It is every one’s doing it.
It is if you cheat on me you’re better off just leaving because I will never trust you again and my passive aggressive insecurities will eat away at us until we are living in nothing but a shell of our former selves, like scared snails.
It is twenty years of slow death, body eating away at itself. It is hours passed in waiting rooms, nails bitten to stubs.
It is light. It is complete and total emptiness.
It is only fucking white boys because her mother told her she wants grand babies with ‘good’ hair.
It is life.
It is so incredibly small and fragile in his hands and he will fight to the death to keep it safe.
It is guilt.
It is he’ll break up with me if I don’t.
It is you trying to count the circle of freckles around my elbow.

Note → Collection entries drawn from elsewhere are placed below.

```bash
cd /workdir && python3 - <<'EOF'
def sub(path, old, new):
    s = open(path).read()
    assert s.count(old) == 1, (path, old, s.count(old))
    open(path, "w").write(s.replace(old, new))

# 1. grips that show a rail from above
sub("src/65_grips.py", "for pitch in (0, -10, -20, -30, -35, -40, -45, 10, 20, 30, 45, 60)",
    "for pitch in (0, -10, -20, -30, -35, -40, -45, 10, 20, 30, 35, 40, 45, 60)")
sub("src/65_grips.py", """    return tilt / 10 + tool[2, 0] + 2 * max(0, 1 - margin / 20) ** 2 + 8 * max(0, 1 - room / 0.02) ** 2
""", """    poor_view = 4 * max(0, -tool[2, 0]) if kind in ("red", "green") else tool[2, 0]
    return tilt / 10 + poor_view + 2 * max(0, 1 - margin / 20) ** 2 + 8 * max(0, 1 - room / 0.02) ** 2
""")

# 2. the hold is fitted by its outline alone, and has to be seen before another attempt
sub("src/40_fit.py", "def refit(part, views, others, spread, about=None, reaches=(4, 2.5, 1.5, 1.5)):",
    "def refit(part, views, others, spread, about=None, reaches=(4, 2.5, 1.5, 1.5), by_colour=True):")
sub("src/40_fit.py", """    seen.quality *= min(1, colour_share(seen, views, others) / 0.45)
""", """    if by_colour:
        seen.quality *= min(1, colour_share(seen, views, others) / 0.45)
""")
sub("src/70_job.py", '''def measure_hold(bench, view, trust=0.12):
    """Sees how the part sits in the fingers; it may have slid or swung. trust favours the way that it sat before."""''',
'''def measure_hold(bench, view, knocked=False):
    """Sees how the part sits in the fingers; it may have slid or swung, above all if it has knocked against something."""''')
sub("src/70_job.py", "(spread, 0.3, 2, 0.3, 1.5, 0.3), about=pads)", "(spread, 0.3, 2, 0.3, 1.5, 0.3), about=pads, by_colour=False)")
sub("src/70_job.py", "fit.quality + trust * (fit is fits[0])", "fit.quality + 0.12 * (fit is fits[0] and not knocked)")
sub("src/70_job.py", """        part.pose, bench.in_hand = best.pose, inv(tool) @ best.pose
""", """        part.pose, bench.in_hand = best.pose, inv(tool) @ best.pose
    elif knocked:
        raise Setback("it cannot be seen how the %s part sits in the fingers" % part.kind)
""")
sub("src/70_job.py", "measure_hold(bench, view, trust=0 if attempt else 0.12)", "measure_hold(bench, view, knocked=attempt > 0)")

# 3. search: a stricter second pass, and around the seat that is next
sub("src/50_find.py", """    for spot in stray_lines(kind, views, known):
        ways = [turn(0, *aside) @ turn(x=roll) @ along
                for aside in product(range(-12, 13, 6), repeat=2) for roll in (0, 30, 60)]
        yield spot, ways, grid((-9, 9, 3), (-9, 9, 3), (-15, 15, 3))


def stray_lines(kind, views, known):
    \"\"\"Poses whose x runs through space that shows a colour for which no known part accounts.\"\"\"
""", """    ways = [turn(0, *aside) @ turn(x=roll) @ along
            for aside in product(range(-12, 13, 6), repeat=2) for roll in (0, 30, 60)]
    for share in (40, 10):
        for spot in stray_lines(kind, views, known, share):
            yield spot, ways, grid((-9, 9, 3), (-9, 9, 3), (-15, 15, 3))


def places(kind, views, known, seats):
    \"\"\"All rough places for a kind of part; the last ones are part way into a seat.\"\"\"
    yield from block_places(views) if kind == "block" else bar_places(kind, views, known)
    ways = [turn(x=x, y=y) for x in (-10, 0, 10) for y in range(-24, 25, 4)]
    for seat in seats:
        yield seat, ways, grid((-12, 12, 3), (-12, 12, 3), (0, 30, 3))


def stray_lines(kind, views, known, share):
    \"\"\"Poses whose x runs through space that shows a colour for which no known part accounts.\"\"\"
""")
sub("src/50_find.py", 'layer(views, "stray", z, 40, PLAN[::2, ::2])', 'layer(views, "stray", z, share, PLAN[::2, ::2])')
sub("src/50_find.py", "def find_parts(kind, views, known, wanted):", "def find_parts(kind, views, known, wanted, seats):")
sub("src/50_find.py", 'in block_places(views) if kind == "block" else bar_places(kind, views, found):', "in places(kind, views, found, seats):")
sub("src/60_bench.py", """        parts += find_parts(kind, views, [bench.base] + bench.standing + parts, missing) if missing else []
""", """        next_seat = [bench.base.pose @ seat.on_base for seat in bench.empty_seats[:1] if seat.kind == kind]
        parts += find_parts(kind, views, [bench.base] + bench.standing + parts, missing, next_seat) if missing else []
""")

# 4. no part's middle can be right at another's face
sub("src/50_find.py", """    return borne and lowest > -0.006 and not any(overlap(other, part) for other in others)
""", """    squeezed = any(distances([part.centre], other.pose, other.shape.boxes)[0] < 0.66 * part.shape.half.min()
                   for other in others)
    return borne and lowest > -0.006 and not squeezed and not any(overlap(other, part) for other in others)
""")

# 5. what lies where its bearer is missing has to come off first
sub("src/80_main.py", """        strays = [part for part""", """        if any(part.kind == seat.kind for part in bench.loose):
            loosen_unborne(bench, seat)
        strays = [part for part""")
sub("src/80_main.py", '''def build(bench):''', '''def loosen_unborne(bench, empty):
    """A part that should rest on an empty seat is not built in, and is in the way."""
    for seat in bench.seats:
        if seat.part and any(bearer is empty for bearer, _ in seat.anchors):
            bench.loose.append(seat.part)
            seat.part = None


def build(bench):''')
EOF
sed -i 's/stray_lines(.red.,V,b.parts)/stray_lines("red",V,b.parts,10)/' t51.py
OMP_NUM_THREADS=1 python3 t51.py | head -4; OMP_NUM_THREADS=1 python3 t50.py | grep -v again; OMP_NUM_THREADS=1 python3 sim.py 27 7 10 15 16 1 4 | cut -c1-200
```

It is there was nothing good on tv.
It is revenge.
It is everything I hate about myself manifested in the silhouette of his thrusting body above me while I bite my lip and pray he finishes fast.
It is love.
It is grasping at straws.
It is drowning.
It is the day spent at work, one hand beneath the desk, searching for the same spot she found last night and trying to understand how her whole being could crave one sensation so achingly.
It is hate.
It is the scratching of her father’s beard against her cheek that hurts almost as much what he is doing to her again.
It is locker rooms and the average size is a myth.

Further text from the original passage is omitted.